Chinese authorities have asked Qualcomm to collect lower patent fees from smartphone manufacturers that deploy its technology, following an antitrust investigation that began a year ago.
China's National Development and Reform Commission may also want the U.S. vendor to unbundle its licensing agreements, reported Bloomberg citing various sources. Should Qualcomm reach an agreement, it would put an end to the year-long anti-competition probe but impact a significant revenue source.
According to Bloomberg, the chipmaker has chalked up US$30.5 billion in licensing fees over the last five years. It had offered to pay a higher fine if it didn't have to alter its licensing structure, but this was rejected by the Chinese government, which was aiming to halt Qualcomm's licensing schemes that forced customers into cross-licensing deals, limiting royalty payments from other Qualcomm customers. The chipmaker had defended its patent model, saying its blanket deals benefited the industry by protecting customers from infringement lawsuits.
While concerned about about not losing access to the sizeable Chinese market, Qualcomm is also anxious about China's bid to force a change to its business model, which may potentially lead to similar changes in other economies.
The world's biggest chipmaker already may face another regulatory probe in Europe over its practices.
China also has launched various investigations against other foreign companies over security concerns, including Microsoft, Kaspersky, and Symantec.

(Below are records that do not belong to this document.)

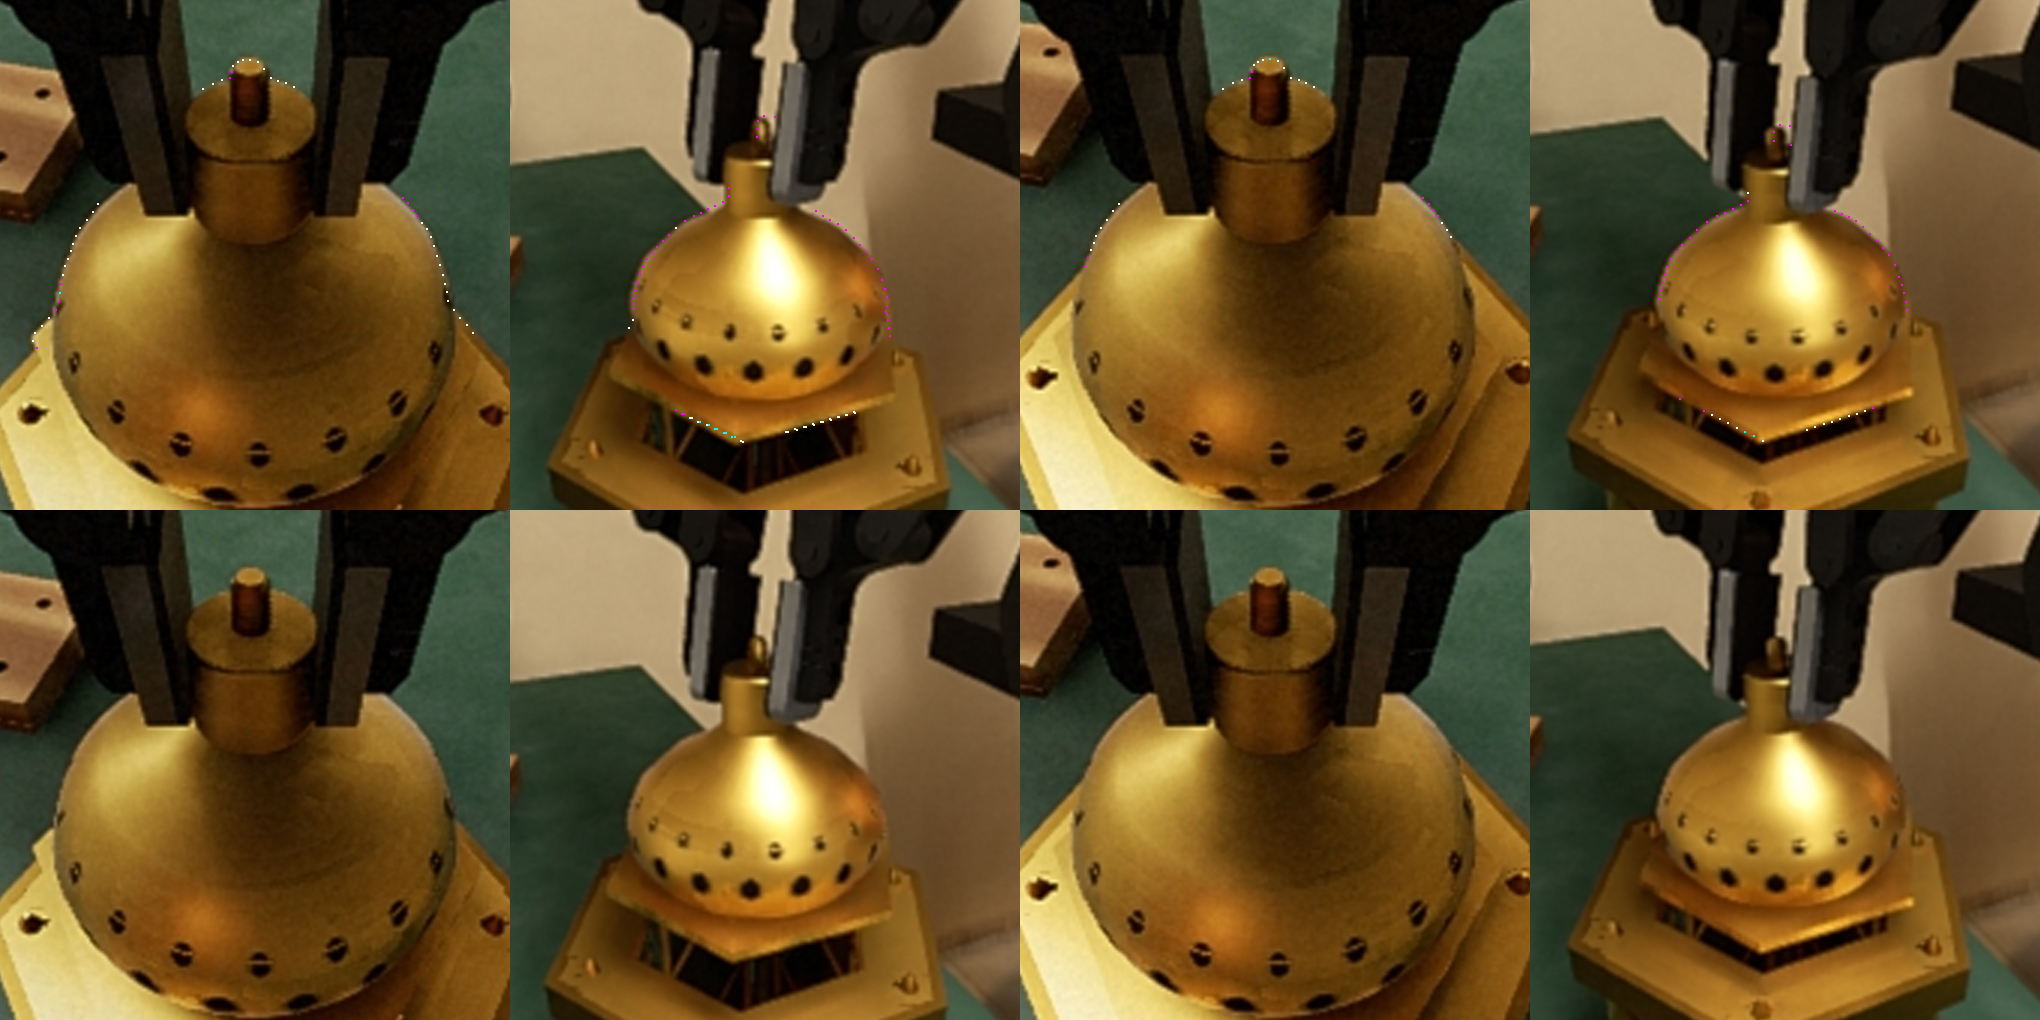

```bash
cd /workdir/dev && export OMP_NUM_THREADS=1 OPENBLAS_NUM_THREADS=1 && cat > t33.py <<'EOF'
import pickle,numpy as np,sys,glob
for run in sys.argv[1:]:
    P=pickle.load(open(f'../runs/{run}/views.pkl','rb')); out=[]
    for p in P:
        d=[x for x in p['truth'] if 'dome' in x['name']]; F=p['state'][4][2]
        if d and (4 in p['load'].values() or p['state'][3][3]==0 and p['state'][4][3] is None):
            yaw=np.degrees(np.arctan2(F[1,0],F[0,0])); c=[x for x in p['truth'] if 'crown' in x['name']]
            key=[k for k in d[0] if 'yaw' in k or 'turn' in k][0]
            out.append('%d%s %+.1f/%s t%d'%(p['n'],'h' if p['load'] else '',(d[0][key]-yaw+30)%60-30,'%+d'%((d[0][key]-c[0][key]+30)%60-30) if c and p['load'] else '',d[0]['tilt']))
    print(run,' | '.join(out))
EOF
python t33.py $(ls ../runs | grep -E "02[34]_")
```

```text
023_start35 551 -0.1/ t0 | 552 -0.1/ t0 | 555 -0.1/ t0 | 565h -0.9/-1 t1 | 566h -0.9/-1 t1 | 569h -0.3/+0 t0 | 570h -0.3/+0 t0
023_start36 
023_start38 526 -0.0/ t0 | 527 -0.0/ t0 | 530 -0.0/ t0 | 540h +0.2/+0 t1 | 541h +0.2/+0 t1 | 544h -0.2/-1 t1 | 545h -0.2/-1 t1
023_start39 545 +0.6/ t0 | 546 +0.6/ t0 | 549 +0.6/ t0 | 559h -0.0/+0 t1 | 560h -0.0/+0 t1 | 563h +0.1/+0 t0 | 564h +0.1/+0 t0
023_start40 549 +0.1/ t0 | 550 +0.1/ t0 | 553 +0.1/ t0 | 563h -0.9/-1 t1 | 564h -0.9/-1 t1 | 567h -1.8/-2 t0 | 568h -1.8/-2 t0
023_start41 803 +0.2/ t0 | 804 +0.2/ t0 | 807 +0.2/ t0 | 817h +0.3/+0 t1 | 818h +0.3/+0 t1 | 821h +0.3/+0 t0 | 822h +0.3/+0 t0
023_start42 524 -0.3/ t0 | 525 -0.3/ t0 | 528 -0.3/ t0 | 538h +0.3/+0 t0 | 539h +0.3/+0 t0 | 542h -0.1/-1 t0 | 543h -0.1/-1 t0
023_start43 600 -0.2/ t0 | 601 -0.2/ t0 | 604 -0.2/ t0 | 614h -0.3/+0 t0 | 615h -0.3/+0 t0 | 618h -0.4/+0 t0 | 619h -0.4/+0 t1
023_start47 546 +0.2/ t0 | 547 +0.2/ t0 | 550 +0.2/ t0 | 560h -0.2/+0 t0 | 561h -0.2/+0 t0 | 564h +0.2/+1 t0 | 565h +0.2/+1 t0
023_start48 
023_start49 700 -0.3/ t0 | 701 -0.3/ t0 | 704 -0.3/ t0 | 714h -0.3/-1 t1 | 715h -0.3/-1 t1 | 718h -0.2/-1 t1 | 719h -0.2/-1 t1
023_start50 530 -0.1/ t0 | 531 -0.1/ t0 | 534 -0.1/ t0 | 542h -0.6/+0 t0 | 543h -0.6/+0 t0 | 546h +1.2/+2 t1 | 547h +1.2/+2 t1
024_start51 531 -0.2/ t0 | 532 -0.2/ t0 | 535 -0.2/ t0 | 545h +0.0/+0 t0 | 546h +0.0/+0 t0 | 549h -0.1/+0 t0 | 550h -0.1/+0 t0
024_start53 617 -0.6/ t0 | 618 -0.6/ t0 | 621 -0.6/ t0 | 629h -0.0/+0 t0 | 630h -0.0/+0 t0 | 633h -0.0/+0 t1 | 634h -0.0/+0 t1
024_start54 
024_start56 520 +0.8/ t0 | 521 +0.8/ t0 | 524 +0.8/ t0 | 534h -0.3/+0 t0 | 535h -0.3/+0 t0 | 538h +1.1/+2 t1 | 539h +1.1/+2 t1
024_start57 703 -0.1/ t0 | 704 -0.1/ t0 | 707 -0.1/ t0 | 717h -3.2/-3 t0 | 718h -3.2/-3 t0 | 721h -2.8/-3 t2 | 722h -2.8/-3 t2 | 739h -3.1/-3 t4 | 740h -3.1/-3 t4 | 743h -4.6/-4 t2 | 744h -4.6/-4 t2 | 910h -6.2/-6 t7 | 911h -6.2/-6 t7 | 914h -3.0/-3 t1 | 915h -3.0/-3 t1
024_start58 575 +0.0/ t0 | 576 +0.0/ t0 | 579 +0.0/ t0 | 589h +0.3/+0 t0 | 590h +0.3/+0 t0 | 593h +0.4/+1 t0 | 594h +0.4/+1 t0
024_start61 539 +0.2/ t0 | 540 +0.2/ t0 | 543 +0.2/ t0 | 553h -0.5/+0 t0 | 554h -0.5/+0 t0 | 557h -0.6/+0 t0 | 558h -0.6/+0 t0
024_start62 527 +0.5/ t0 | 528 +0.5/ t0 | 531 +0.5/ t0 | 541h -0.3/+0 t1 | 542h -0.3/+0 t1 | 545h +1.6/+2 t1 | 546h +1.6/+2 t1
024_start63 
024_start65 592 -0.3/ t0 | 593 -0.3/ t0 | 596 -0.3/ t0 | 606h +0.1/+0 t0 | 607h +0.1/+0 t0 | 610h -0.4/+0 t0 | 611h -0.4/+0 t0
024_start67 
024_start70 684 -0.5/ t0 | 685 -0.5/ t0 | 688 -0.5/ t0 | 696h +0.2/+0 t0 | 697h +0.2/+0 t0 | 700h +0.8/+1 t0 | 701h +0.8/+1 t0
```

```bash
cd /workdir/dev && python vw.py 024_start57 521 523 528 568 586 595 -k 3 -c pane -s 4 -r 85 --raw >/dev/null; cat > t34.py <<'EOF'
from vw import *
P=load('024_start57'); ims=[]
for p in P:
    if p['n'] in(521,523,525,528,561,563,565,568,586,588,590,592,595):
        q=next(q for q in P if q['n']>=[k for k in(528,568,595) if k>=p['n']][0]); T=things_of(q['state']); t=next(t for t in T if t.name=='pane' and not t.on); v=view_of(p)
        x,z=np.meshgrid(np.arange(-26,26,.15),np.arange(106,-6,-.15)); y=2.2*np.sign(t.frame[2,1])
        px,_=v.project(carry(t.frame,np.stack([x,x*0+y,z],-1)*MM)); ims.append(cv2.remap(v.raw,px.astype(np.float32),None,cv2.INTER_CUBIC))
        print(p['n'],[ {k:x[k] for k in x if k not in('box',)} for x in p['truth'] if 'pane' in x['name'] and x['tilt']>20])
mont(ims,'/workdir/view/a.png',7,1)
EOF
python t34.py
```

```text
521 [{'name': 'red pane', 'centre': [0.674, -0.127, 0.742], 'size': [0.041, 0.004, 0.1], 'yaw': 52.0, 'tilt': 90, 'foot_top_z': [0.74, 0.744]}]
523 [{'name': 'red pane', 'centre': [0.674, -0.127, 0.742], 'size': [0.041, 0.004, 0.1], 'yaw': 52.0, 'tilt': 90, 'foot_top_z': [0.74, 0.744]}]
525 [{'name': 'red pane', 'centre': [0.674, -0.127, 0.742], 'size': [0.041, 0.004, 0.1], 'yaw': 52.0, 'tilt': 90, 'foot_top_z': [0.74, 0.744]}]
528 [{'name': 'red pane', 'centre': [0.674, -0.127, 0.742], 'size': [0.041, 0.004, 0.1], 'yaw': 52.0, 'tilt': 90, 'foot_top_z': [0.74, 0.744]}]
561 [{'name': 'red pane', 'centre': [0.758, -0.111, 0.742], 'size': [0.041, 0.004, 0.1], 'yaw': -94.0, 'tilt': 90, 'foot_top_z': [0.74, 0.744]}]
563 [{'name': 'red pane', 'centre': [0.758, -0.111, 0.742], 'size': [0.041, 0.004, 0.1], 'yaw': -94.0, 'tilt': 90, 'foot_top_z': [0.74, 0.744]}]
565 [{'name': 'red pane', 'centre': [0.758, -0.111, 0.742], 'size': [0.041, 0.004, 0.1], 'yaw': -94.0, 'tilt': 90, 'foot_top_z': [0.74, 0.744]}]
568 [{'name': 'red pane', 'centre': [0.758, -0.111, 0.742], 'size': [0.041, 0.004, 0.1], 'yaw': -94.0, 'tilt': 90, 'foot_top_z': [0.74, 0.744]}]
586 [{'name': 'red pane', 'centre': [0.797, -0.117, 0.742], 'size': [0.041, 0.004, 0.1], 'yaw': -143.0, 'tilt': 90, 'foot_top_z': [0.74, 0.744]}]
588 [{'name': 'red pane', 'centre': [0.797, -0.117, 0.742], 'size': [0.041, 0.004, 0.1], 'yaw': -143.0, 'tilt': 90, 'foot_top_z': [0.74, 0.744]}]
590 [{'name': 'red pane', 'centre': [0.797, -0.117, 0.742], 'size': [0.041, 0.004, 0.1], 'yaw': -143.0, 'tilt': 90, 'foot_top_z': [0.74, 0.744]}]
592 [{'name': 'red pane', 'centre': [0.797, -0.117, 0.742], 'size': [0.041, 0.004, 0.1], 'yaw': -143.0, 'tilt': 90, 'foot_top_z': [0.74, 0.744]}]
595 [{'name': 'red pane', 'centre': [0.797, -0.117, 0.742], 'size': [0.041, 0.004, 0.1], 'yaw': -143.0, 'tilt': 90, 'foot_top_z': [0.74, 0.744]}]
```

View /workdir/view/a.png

The government has been ramping up efforts to remove foreign technology, especially those used in banks, the military, state-owned enterprise and government agencies, and replace them with home-grown alternatives.
It recently announced plans to put in place a rating system to assess the trustworthiness of cloud computing vendors, allowing only those with full security clearance to partake in government projects. The move could leave foreign companies out of government procurement contracts.